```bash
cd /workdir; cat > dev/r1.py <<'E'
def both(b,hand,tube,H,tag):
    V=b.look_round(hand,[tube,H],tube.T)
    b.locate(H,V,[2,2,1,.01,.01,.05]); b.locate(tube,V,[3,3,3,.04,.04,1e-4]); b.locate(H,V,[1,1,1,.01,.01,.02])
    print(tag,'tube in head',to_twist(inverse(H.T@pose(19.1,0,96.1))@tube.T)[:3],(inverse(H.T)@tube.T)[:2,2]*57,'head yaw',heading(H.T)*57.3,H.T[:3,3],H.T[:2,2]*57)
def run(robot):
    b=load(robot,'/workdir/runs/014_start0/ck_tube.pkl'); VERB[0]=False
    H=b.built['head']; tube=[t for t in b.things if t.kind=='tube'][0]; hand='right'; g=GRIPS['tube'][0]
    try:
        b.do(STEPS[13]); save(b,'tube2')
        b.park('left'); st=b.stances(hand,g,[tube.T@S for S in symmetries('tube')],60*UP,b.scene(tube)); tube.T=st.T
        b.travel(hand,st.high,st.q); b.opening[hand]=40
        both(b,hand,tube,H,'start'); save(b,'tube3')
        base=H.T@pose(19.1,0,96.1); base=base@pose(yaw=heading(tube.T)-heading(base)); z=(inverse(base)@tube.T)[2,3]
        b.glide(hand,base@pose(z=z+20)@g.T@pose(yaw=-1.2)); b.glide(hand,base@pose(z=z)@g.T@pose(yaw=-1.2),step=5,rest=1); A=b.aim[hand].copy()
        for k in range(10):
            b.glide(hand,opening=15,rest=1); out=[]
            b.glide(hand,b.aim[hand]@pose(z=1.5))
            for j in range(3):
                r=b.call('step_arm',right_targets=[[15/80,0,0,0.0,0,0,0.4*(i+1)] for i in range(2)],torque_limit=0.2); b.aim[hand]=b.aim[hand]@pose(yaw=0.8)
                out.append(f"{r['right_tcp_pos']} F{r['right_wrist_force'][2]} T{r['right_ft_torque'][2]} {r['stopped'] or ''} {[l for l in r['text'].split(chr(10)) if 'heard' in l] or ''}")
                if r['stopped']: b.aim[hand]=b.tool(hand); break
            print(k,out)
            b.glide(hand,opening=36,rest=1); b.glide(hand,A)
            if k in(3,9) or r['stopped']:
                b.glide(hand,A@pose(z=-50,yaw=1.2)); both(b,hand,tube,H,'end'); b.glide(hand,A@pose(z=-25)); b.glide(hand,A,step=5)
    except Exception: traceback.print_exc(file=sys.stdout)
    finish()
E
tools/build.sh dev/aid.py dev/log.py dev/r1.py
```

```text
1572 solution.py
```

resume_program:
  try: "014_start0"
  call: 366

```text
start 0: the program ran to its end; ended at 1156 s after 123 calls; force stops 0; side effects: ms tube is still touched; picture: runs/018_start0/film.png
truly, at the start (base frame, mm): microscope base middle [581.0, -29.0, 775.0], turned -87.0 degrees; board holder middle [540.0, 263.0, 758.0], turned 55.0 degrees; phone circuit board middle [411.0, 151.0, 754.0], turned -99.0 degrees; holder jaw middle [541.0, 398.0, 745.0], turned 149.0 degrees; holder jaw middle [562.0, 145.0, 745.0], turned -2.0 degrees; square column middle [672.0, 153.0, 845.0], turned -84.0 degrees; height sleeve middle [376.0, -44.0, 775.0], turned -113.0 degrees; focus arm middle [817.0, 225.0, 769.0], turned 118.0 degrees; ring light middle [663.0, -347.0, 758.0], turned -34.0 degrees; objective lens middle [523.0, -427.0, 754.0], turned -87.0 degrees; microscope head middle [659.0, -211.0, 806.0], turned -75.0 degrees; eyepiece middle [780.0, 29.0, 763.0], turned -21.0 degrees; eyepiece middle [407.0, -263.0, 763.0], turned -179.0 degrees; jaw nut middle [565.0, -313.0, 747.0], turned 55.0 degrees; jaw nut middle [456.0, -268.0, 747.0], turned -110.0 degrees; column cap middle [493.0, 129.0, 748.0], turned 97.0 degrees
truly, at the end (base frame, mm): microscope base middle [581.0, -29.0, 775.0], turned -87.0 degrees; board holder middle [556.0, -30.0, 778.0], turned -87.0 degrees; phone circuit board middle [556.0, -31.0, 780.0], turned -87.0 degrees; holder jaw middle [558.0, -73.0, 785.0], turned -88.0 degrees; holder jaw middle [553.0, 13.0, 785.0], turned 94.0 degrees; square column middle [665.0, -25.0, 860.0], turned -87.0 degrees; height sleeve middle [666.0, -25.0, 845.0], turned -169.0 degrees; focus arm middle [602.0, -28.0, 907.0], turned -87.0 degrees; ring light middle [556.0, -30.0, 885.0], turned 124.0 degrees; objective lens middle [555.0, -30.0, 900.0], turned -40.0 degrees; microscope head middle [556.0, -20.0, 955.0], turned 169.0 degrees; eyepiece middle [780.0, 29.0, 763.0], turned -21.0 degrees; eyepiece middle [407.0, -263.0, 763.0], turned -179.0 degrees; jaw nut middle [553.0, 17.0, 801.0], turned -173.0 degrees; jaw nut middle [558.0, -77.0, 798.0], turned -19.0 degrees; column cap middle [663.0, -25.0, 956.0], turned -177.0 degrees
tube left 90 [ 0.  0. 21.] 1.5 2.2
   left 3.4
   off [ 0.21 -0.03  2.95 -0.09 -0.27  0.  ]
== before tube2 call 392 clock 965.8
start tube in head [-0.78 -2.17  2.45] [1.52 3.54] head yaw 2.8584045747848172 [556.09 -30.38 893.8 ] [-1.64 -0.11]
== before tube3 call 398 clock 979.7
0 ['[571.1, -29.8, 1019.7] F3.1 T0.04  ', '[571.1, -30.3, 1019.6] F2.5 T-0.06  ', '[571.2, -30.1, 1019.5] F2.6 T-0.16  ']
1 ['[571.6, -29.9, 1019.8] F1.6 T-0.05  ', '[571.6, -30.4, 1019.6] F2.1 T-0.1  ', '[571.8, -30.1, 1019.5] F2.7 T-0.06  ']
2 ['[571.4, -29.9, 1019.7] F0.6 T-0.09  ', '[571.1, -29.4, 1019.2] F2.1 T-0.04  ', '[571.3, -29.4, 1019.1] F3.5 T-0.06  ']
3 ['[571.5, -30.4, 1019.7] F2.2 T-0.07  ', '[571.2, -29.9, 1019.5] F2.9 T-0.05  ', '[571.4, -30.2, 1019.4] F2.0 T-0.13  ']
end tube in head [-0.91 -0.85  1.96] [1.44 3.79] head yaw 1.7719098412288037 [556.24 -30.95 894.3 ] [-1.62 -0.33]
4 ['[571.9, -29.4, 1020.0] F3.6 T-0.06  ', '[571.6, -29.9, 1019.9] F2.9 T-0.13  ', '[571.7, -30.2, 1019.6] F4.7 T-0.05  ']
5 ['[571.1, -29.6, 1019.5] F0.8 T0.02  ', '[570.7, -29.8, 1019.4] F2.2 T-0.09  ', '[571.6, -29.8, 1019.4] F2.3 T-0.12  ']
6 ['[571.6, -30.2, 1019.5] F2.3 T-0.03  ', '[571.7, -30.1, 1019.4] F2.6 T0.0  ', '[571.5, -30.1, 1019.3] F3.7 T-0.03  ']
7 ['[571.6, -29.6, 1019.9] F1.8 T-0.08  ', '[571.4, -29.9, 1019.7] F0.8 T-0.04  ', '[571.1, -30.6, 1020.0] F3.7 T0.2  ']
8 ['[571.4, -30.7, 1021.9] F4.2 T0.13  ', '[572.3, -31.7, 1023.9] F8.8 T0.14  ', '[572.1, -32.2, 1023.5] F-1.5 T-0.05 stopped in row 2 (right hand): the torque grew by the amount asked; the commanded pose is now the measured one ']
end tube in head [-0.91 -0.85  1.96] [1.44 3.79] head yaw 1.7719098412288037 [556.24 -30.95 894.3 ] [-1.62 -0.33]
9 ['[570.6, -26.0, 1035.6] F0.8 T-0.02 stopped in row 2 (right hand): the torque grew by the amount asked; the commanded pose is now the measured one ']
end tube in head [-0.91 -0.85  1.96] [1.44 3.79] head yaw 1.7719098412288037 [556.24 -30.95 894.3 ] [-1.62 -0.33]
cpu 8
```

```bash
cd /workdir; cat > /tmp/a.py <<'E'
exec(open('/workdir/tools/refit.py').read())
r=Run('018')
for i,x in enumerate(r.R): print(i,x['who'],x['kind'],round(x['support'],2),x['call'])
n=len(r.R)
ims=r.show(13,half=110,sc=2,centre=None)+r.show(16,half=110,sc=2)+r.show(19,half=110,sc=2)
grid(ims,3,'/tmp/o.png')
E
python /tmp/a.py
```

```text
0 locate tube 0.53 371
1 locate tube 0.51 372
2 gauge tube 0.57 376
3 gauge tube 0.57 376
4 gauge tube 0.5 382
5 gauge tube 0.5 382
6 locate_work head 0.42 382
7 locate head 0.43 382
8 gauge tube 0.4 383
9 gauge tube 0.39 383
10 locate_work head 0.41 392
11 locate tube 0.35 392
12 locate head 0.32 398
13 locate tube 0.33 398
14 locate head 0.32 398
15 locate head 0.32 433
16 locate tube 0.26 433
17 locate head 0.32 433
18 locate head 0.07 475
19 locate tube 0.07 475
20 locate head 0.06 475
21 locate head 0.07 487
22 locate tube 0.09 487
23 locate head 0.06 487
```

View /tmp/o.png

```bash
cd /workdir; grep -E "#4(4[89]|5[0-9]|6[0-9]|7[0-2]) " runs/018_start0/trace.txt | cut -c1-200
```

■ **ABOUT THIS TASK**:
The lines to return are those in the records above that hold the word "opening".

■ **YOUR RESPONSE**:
        b.travel(hand,st.high,st.q); b.opening[hand]=40
            b.glide(hand,opening=15,rest=1); out=[]
            b.glide(hand,opening=36,rest=1); b.glide(hand,A)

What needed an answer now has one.